Ketiga pendekatan yang saya sebutkan itu tentu saja bukanlah pembagian
kategori yang ketat, dan selalu semuanya saling berkelindan satu sama lain.
Seniman kontemporer mempunyai kebebasan untuk mencampur aduk
pendekatan dan metode, tetapi ia diharapkan menciptakan hasil yang

bermakna, dan bukan tafsir yang sewenang-wenang atas sebuah peristiwa
sejarah. Menariknya, para seniman ini tetap bertahan secara keras kepala

untuk melihat sejarah dalam kerangka yang subjektif, terutama karena sifat
penciptaan seni yang sangat subjektif. Mereka menangkap gagasan besar,
menggali ingatan-ingatan terpendam, memperkayanya dengan pengalaman
dan imajinasi mereka, dan kemudian melemparkan diskursus baru kepada
publik untuk bisa diperbincangkan secara lebih luas.
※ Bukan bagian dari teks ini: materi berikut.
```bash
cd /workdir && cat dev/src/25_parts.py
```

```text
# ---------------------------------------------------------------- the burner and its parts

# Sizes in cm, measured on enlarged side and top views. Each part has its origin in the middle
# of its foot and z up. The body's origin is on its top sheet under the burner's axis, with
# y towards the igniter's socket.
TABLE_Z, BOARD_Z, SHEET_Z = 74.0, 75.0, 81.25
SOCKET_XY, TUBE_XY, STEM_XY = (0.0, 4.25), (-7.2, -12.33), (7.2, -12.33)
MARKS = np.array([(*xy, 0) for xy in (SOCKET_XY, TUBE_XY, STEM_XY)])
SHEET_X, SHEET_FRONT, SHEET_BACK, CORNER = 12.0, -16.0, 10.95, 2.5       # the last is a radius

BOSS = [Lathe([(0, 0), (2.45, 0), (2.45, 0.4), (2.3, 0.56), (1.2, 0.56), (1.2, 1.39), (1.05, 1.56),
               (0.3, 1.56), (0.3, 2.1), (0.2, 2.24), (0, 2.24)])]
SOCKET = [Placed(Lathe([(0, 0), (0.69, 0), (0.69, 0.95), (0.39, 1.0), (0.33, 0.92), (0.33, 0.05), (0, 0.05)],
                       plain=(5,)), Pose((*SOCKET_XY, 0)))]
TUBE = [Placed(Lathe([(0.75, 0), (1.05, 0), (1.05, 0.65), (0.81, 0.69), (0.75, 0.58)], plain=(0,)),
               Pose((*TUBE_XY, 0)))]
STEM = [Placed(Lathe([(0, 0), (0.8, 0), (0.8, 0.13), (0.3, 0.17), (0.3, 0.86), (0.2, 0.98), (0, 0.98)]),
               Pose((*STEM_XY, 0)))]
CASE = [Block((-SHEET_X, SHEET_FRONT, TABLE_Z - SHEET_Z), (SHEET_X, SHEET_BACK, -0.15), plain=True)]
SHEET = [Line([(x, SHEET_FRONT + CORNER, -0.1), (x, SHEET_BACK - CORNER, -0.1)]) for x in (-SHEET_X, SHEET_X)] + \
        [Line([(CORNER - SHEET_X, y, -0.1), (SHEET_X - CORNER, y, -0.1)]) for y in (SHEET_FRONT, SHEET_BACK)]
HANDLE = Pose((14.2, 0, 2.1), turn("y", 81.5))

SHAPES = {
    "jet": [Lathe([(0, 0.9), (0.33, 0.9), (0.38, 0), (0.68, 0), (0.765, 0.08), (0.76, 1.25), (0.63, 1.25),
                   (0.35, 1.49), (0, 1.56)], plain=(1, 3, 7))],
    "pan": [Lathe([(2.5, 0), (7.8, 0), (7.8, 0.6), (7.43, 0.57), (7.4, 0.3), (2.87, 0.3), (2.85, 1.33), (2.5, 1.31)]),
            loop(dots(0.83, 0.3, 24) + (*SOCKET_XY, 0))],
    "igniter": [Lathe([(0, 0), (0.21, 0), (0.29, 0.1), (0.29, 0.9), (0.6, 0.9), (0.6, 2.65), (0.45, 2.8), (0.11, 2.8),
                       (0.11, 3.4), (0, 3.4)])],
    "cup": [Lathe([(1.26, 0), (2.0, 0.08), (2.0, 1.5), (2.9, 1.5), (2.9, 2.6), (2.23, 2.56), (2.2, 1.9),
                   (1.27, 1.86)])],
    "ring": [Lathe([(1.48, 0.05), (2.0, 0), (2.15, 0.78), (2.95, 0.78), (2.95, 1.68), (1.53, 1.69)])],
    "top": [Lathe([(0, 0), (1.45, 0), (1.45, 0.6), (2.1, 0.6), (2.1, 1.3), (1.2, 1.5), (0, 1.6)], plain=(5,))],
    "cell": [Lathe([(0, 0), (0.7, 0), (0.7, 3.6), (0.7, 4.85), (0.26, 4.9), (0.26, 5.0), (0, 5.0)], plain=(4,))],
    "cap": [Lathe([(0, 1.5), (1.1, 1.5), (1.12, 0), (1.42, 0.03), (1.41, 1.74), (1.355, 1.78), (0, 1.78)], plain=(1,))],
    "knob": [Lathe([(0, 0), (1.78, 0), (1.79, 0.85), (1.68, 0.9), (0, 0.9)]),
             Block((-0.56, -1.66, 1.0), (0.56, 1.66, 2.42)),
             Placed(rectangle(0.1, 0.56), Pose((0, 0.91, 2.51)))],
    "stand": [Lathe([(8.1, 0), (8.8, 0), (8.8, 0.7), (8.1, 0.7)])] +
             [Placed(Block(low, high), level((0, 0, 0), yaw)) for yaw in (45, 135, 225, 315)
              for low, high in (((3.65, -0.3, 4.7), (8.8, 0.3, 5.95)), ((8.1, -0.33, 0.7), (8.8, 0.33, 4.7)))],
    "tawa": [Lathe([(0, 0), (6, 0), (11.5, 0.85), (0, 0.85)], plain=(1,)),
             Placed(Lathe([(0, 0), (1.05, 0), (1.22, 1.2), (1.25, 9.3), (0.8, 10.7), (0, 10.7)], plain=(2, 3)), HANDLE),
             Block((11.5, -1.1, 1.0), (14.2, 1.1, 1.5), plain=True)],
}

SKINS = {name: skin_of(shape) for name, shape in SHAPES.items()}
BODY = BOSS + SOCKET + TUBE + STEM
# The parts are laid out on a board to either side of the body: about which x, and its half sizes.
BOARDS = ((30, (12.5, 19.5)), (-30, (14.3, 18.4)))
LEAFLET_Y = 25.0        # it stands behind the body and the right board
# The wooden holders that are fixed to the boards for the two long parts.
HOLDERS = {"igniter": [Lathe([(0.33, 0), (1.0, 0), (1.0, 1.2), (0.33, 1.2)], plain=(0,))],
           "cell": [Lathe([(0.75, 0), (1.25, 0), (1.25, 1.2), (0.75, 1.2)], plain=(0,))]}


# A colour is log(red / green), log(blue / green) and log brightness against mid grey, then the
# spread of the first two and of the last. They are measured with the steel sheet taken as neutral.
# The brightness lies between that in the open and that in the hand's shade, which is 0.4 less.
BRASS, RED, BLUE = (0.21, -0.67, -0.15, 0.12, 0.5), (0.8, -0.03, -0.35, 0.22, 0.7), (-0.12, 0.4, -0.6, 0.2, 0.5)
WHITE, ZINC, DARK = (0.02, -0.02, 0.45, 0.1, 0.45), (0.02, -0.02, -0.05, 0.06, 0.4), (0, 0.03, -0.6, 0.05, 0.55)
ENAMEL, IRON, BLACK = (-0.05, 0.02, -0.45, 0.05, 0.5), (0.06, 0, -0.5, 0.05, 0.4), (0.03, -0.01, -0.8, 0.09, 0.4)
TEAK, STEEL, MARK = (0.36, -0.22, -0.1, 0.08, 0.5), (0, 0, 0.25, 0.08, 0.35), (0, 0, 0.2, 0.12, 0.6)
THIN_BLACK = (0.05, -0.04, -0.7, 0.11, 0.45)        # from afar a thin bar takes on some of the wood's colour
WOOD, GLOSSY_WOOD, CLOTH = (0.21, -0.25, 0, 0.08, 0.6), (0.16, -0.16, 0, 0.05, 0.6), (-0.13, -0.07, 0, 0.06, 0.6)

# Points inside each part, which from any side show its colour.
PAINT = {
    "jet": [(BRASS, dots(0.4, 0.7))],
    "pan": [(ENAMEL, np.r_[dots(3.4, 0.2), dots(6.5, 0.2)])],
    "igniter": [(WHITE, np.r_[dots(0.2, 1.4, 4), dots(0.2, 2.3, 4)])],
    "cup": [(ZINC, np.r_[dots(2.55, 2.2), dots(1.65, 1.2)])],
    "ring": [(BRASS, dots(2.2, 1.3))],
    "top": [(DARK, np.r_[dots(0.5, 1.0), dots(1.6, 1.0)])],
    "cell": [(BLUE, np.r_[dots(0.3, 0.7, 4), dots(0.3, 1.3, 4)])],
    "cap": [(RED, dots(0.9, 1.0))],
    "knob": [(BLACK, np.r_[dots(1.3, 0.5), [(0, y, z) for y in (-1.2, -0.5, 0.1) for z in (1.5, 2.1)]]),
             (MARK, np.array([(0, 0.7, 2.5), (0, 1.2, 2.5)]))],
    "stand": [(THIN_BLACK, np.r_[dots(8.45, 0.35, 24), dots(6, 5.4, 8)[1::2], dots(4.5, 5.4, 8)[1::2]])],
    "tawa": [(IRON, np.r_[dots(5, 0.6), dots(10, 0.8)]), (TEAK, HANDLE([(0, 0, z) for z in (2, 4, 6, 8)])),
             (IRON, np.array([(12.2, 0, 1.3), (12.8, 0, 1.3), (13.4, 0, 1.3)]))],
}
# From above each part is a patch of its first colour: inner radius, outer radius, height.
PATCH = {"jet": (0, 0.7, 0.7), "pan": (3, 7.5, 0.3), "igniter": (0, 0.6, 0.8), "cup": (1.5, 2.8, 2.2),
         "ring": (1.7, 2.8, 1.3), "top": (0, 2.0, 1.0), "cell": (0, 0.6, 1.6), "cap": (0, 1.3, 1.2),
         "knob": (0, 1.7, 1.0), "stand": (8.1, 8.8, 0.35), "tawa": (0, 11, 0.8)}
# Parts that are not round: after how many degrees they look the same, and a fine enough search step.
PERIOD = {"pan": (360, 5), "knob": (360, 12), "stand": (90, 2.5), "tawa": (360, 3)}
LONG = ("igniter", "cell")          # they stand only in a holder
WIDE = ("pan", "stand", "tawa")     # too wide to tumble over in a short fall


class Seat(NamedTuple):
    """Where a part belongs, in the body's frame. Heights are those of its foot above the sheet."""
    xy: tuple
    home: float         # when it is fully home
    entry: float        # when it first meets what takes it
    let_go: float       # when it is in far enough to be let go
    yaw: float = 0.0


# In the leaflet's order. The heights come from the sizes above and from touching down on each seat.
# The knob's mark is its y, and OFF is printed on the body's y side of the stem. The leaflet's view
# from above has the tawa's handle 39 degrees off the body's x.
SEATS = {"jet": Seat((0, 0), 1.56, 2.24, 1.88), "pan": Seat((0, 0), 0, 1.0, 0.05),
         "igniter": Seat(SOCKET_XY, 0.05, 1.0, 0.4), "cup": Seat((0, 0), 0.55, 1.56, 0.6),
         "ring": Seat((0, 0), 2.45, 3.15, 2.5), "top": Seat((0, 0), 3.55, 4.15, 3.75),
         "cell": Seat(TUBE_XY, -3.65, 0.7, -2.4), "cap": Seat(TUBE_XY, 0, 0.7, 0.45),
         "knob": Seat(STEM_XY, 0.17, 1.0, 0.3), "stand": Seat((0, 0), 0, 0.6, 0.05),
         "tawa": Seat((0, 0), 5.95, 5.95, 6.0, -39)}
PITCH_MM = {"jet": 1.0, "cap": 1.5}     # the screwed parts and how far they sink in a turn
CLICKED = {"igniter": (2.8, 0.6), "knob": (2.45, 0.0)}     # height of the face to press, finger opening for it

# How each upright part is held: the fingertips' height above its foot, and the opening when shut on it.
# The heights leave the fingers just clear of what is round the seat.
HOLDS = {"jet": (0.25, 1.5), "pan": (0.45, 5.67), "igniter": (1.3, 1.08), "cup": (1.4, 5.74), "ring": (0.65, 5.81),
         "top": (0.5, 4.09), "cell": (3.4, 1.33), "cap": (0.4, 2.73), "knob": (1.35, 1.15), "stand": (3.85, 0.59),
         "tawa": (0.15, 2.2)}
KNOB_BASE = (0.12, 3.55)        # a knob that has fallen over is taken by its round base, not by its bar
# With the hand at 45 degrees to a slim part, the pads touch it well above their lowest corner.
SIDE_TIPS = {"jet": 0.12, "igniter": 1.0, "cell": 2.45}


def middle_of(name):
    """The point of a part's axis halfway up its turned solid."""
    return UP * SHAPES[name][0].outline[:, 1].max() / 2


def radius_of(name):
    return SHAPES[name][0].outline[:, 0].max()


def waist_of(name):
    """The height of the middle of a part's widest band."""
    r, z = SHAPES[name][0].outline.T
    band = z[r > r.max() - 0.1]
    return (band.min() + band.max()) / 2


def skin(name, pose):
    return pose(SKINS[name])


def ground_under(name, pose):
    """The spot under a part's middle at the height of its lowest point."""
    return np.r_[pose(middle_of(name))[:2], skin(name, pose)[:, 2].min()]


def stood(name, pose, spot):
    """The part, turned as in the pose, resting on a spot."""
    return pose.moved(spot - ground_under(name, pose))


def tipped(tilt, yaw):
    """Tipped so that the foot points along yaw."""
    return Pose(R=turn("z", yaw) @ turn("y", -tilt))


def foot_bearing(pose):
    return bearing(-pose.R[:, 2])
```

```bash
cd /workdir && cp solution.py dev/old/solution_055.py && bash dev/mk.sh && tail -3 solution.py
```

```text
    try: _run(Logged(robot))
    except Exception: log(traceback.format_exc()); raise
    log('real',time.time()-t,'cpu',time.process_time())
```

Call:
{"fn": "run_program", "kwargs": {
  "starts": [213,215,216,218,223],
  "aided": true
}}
Kembali pada kesan saya atas Documenta, sebenarnya seniman-seniman
Indonesia mempunyai potensi yang sangat besar dalam menciptakan karya
yang berbasis pada sejarah bangsa. Kisah-kisah kita sedemikian kaya, dan
ada banyak peristiwa politik yang kemudian membuat kisah ini menjadi bahan
pertarungan kekuasaan, dan karenanya ia selalu terbuka untuk diberi tafsir
dan pemaknaan baru. Dengan imajinasi mereka, seorang seniman
mempunyai kekuatan untuk bisa mendorong munculnya fakta sejarah ini
dalam bentuk yang lebih “dramatis”, “mengguncang” dan “mengganggu”
sehingga ia bertaut dengan ingatan-ingatan personal dan menyentuh daya
hidup penontonnya, dan masyarakatnya secara umum.